Billionaire Musk recently tweeted, this time on the side of doing long. He said, “It’s not your car, you can’t borrow and sell it; it’s not your house, you can’t borrow and sell it; why can’t you borrow and sell it if it’s not your stock?” Indeed, rule makers are usually the biggest beneficiaries.

When hedging has been alienated into gambling tools, where are the responsibilities and boundaries of regulators? During the 2008 financial crisis, many U.S. companies were banned from short selling shares. In the current epidemic, the difficulties of some enterprises may be temporary, but if left to the invisible hands of the market, especially allowing short-selling forces to rampantly, I’m afraid it will accelerate the death of some companies.

The GDP of the United States in 2020 is -3.5 percent, while the stock market has risen sharply. This “buffalo market” supported by excessive currency issuance can’t go far after all.

Deutsche Bank’s recent survey of 627 experts shows that 90% think the U.S. financial market is in a bubble. In January this year, the word “bubble” appeared at an all-time high in Google search. At present, the price-earnings ratio of S&P in the United States is 22 times, not far from 25 times before the bubble burst in 2000.

The market is looking for excuses for index adjustment. There are growing signs that the Biden administration will come up with new energy policies, which are likely to squeeze out the industrial bubbles of shale oil and shale gas. Fossil energy is not a real modern high-tech, but under the packaging of Wall Street, the industry is packaged into various high-tech products and issued a large number of financial bonds, somewhat similar to subprime loans in 2007.

How to present the next “perfect storm” in U.S. financial markets is a matter of fear all over the world. History has repeatedly proved that no stock market can escape from the “gravitational attraction of the earth”.

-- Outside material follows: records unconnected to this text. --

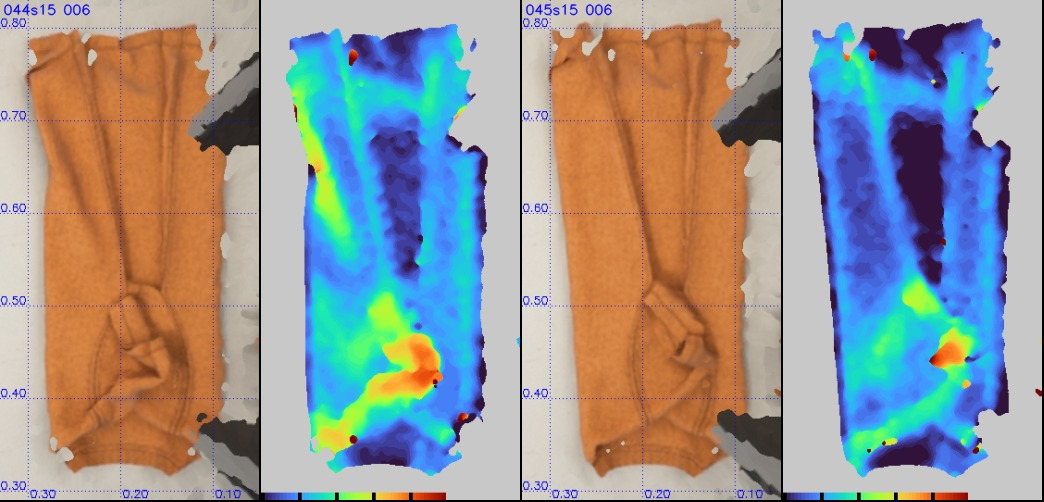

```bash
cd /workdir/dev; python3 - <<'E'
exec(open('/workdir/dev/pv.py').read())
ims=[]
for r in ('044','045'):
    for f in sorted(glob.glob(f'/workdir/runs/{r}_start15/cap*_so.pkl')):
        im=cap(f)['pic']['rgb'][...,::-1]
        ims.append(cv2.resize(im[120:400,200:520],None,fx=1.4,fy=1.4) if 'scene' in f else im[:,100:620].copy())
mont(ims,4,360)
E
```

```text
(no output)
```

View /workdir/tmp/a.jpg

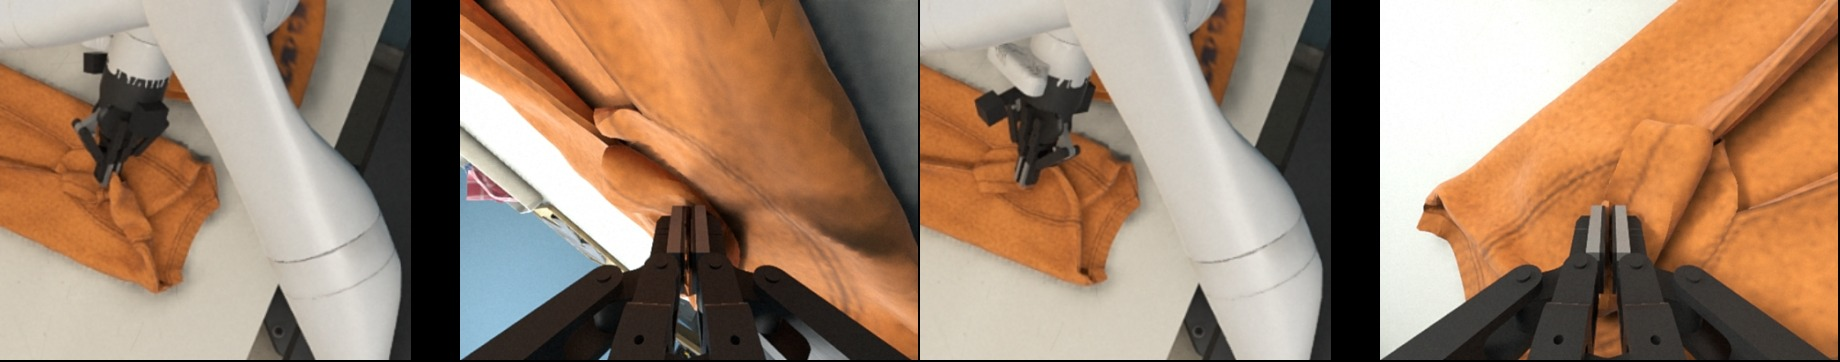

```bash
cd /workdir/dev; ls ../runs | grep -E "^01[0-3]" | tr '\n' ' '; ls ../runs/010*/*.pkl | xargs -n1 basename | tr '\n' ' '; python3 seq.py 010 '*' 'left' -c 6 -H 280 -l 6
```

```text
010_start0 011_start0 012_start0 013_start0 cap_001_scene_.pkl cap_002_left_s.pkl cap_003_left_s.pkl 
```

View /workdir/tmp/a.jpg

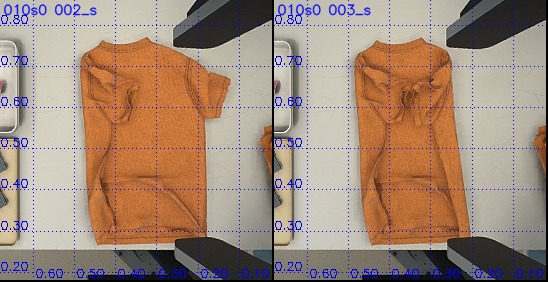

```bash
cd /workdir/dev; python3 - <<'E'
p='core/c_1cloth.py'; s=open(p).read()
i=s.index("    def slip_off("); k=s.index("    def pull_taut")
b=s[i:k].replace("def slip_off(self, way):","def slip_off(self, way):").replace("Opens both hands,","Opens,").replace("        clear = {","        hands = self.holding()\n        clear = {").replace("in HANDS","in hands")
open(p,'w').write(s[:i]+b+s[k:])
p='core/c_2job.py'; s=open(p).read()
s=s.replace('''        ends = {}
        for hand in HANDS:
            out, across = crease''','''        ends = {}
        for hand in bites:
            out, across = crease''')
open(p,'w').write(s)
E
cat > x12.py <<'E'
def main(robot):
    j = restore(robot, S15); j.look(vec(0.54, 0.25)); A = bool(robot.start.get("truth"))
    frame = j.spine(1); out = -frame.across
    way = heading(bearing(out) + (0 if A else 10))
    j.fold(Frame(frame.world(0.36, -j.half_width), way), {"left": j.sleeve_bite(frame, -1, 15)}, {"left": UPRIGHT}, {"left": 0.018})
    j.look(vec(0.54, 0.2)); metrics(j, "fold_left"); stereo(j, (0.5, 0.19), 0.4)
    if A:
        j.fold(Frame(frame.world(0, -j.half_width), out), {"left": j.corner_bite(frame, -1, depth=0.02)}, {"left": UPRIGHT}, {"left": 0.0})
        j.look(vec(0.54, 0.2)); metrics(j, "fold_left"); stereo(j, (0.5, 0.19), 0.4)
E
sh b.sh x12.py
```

Worryingly, due to Trump’s launch of a new cold war against China, Wall Street has been included in the chariot to contain China. The politicization of Wall Street is also eroding and disintegrating America’s capital and political credit.

Some Chinese companies listed in the United States have been forced to be delisted by the New York Stock Exchange, which objectively reduces Wall Street’s attraction to Chinese enterprises and deprives Wall Street of a lot of opportunities to make money, which makes them reluctant. This is probably one of the reasons why Wall Street joined hands with the American establishment to eliminate Trump.

Next, it remains to be seen how much Wall Street can play in the American political balance. But one thing is certain: U.S. treasury bonds need to be bought, U.S. infrastructure bonds need to be bid, and the new energy industry in the United States needs to be paid for.

Where is the United States at a crossroads? Wall Street’s capital power needs to play a fate-related game with American politicians.